Metadata-Version: 2.1
Name: sdevelo
Version: 0.2.2
Summary: SDEvelo: a deep generative approach for transcriptional dynamics with cell-specific latent time and multivariate stochastic modeling
Home-page: https://github.com/Liao-Xu/SDEvelo
Author: Xu Liao
Author-email: xu.smooth.liao@gmail.com
License: LICENSE
Classifier: Development Status :: 1 - Planning
Classifier: Programming Language :: Python :: 3
Classifier: License :: OSI Approved :: MIT License
Classifier: Operating System :: OS Independent
Requires-Python: >=3.8
Description-Content-Type: text/markdown
License-File: LICENSE
Requires-Dist: anndata
Requires-Dist: matplotlib
Requires-Dist: numpy
Requires-Dist: scipy
Requires-Dist: scvelo>=0.3.0
Requires-Dist: scanpy
Requires-Dist: seaborn
Requires-Dist: torch

# SDEvelo: a deep generative approach for transcriptional dynamics with cell-specific latent time and multivariate stochastic modeling

## Overview

`sdevelo` leverages advanced stochastic differential equations (SDE) to provide a novel approach to RNA velocity analysis in single-cell RNA sequencing (scRNA-seq).

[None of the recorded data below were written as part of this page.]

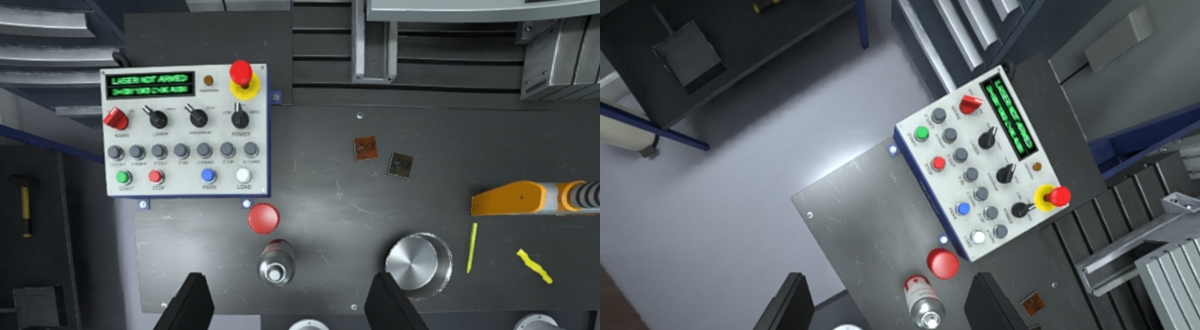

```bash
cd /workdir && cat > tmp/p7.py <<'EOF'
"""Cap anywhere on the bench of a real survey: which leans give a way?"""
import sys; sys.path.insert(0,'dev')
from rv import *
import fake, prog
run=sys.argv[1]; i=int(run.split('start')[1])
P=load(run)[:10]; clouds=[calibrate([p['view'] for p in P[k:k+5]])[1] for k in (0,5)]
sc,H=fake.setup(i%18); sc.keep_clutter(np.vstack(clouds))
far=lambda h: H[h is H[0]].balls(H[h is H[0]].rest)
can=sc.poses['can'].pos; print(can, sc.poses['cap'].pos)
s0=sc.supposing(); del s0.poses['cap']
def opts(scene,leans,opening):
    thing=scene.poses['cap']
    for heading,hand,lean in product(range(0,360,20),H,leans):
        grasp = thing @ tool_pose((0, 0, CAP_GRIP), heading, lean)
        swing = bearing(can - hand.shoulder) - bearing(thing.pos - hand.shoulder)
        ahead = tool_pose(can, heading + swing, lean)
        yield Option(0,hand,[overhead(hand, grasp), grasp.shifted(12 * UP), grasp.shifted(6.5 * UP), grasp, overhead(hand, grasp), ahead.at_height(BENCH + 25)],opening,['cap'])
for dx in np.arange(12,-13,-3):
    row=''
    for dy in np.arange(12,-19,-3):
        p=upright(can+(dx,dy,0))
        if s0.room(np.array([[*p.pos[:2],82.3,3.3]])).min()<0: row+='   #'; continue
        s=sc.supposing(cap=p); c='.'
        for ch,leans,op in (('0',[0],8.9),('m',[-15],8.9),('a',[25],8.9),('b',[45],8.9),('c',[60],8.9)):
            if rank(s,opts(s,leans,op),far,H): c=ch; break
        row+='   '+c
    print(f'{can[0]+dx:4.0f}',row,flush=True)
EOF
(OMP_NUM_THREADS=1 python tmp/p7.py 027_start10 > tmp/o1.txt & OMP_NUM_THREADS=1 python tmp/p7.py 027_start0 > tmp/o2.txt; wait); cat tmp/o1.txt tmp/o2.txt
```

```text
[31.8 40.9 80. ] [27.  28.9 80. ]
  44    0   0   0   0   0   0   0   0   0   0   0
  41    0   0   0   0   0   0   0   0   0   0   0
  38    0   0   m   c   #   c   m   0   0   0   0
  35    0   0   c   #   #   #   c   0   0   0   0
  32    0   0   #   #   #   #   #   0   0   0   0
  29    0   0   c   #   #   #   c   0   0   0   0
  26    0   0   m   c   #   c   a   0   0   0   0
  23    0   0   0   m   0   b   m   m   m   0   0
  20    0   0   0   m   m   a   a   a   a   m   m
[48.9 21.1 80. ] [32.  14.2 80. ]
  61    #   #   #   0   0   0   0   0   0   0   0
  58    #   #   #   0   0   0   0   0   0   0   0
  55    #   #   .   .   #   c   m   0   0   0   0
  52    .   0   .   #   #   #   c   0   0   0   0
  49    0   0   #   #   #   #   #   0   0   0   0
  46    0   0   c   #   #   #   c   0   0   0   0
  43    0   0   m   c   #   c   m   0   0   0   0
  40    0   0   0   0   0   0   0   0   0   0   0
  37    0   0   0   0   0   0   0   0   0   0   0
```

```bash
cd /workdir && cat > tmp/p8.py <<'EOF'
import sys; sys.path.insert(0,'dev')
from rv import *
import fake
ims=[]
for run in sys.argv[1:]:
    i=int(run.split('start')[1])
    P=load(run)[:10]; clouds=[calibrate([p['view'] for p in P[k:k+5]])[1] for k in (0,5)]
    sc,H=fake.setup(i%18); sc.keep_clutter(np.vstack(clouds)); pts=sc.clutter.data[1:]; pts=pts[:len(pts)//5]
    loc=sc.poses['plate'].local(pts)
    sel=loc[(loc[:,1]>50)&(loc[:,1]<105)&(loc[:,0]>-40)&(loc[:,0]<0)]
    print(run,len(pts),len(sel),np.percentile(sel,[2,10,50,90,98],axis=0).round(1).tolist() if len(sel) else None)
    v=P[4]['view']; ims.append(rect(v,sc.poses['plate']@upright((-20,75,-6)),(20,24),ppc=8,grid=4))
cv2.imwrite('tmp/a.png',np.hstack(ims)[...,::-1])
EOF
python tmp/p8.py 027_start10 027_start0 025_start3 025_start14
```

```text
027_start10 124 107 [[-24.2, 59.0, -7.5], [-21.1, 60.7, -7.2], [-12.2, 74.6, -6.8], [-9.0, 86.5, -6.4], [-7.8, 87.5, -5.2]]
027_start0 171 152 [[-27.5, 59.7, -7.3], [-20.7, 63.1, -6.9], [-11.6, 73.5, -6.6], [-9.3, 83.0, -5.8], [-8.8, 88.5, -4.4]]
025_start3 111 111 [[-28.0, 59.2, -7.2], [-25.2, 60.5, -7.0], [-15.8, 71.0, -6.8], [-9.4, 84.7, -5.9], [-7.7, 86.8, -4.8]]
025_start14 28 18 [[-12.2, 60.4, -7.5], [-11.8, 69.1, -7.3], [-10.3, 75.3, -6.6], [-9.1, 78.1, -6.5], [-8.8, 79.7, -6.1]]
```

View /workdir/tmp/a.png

This deep generative model accurately captures the complex, stochastic nature of transcriptional dynamics, offering new insights into cell differentiation and state transitions.


## System Requirements

- **Operating Systems**: Linux (Ubuntu, CentOS), macOS, Windows 10.
- **Python Version**: Python 3.6 and above.
- **Dependencies**:
  anndata==0.10.7
  matplotlib==3.7.1
  numpy==1.23.5
  scipy==1.8.1
  scvelo==0.2.5
  seaborn==0.11.2
  torch==1.13.1+cu117
- **Hardware Requirements**: No non-standard hardware required.
- **Installation Time**: `sdevelo`'s installation should be completed within approximately 5 minutes.

## Installation Guide

- **Step 1**: Ensure Python 3.6+ is installed on your system.
- **Step 2**: Install `sdevelo`  via pip:

  ```bash
  pip install sdevelo
  ```


## Demo

Experience the power of SDEvelo through our interactive demo provided as a Jupyter Notebook.

### Running the Demo

1. Navigate to the `docs/demo_simulation` directory within this repository.
2. Locate the Jupyter Notebook titled `demo_simulation.ipynb`.
3. Open the notebook in Jupyter Lab or Jupyter Notebook and execute the cells in order.

### Expected Output

By running the demo, you will generate:

- A streamline plot depicting the transcriptional dynamics.
- A latent time heatmap that visualizes the progression of cells over time.

### Expected Run Time

On a typical desktop computer, the demo should complete within approximately 300 seconds.

### Future Demos

We continuously strive to enhance SDEvelo. Stay tuned for additional demos by checking our repository for updates.


## Instruction to use

- **Step 1**: Configure the arguments and parameters for your dataset. Refer to the provided `demo_simulation.ipynb` for examples of data configuration, model execution, and visualization.
- **Step 2**: Run the SDEvelo model.
- **Step 3**: Visualize the results based on the estimated SDEvelo model.